Energy Demand Outlook
The ‘Energy paradox’ appears acute if corporate energy outlooks are considered. Long-term energy outlooks are published by many of the leading trans-national oil groups, with most maintaining a commitment to fossil fuel exploration and exploitation to at least 2040 and beyond. Many of these scenarios are potentially incompatible with a two degree carbon constrained world. Where companies recognise climate change at all, it is in the main through adaptation rather than constraint.
BP’s Energy Outlook exemplifies this paradox. They project energy demand continuing to rise to the mid-century point, with up to 60% of additional need being met from fossil fuels. In their outlook in 2035, up to 80% of total energy supplies come from fossil fuels with gas accounting for much of this growth (gas in their projection only finally replaces coal as the predominant energy source in the 2030s).
Coal overall slows to 0.5% growth per annum with gas only overtaking coal as late as 2035. China accounts for 50% of all coal supply by 2035. Coal demand is projected to fall dramatically in OECD countries, but to remain resilient in emerging and non-OECD territories where it is both cheap and abundant.
In BP’s outlook, renewables constitute the overall fastest growing energy source, quadrupling by 2025. However, they view integrating intermittent supply beyond 30% of the total energy supply as representing a built-in constraint to the renewables sector that will ultimately prove self-limiting in terms of growth potential.
A Note on Oil Sands
Oil sands comprise heavy, bitumen based deposits and are highly energy intensive in terms of extraction and production. Whilst present in many territories, they have been extracted principally in Alberta, Canada which holds around 70% of total reserves. In Canada, deposits are either shallow enough to be mined in open-cast fashion or are extracted via Steam Assisted Gravity Drainage (SAGD) method whereby bitumen is softened via the steam injection at depth. The latter method is water and energy intensive, whilst shallow open-cast mining has led to wide-scale environmental despoliation.
On a life-cycle basis, Albertan oil sands (also known as ‘tar sands’) emit more carbon than Brent crude. Analysis suggests Canadian oil sands are between 8-24% higher in carbon intensity than conventional, lighter crudes.

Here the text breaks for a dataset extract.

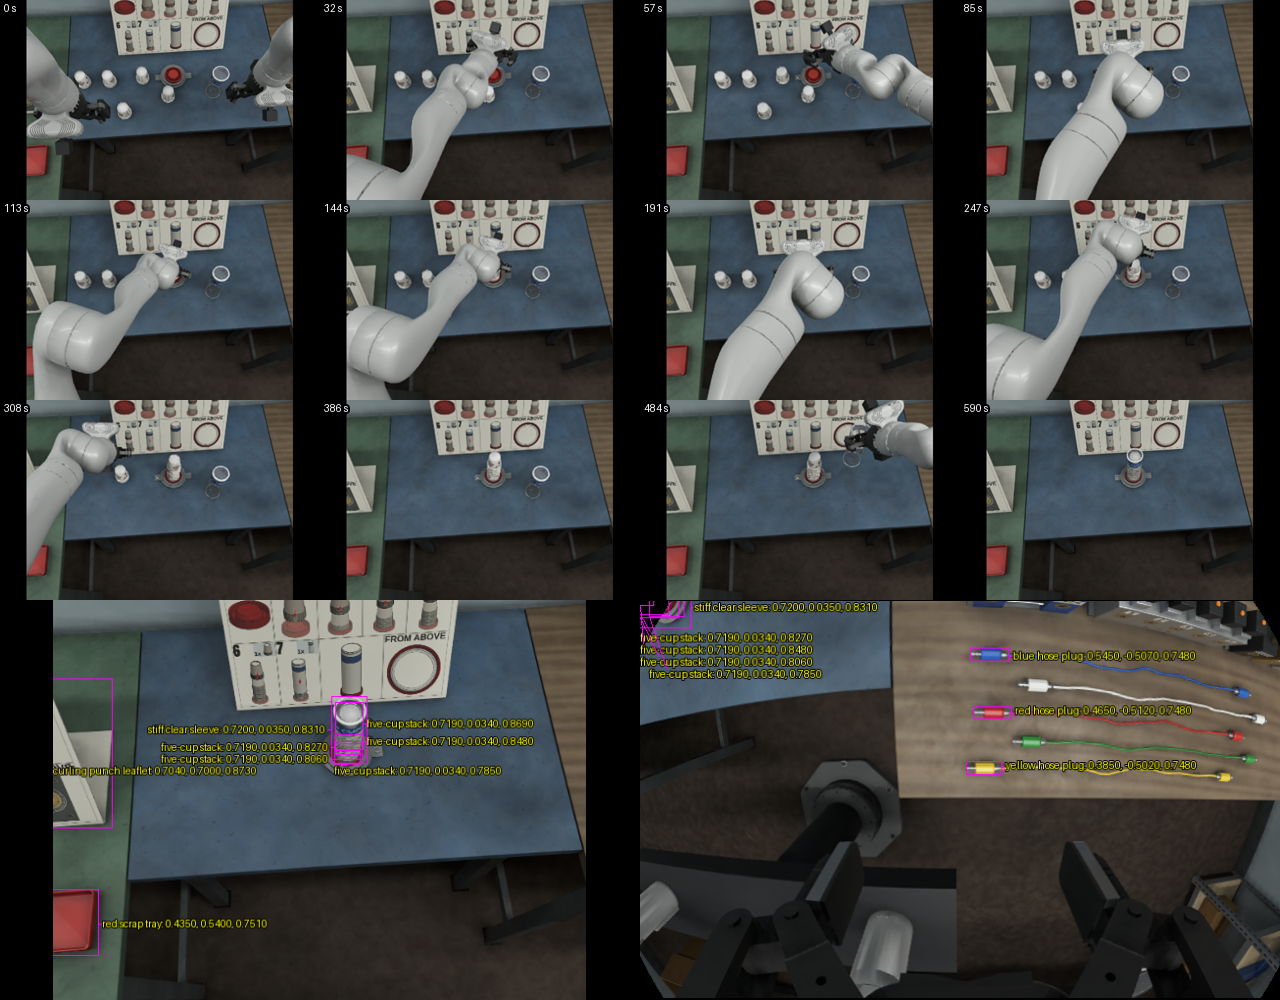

Although Canada has set ambitious emission reduction targets, the sector remains a ‘climate outlier’. Many of the world’s largest oil and energy companies have (or had) oil sands in their inventory including BP, Shell, Statoil and Total, however these have come under considerable economic pressure as oil prices declined.
Fossil Fuel Divestment
The concept of a carbon budget and the resulting stranded assets theory has focused investor concerns. Over half of our 2015 client enquiries related to climate change, fossil fuel divestment and fossil fuel free portfolios. We responded by publishing an SRI Expert Brief, looking at Fossil Fuel Divestment. The campaign has attracted strong support among colleges and church groups as well as, for instance, the Guardian’s ‘Keep it in the Ground’ Campaign. Whilst at a simplistic level divestment from coal and oil reserves redirects capital away from hydrocarbon production, it leaves open to question significant contributors to climate change outside of these core sectors e.g. airlines, car manufacturers, power generation, steel making and chemicals.
Nevertheless we do view embedded carbon as an inherent and material risk to portfolios and the final part of this Insight will look at how we have approached the subject and the course of action taken.
We note too, the concerns clients rightly have about climate change and the potential responsibilities of Trustees for instance to ensure climate risk is taken into account. This view was supported by a ground-breaking legal opinion in 2016 that concluded that investment in climate intensive assets is likely to be irreconcilable for environmental, health and poverty related charities, and potentially incompatible for others where the consequences of climate change may lead to the erosion or ‘stranding’ of assets over time.
Climate and Investment
2016 was the first year in human history that atmospheric carbon exceeded 400ppm for every month of the year. 2013 was the last year in which carbon was measured at below 400ppm for the entire year.
The average concentration of atmospheric carbon has risen from 316ppm in 1959, the first complete year of measurement and overall represents a 40% increase since pre-industrial times when the average concentration was assessed as 280ppm (1750-1850).
The impact of warming can already be seen in rising sea levels, the contraction of Arctic sea ice (13% reduction since the 1970s), the increasing prevalence of extreme weather events and ocean acidity affecting marine ecology. All current scenarios are modelled to keep atmospheric carbon below 450ppm (two degrees), the level at which ‘catastrophic climate change’ is widely believed to be irreversible. Global average temperatures are already 1.460C above pre-industrial averages.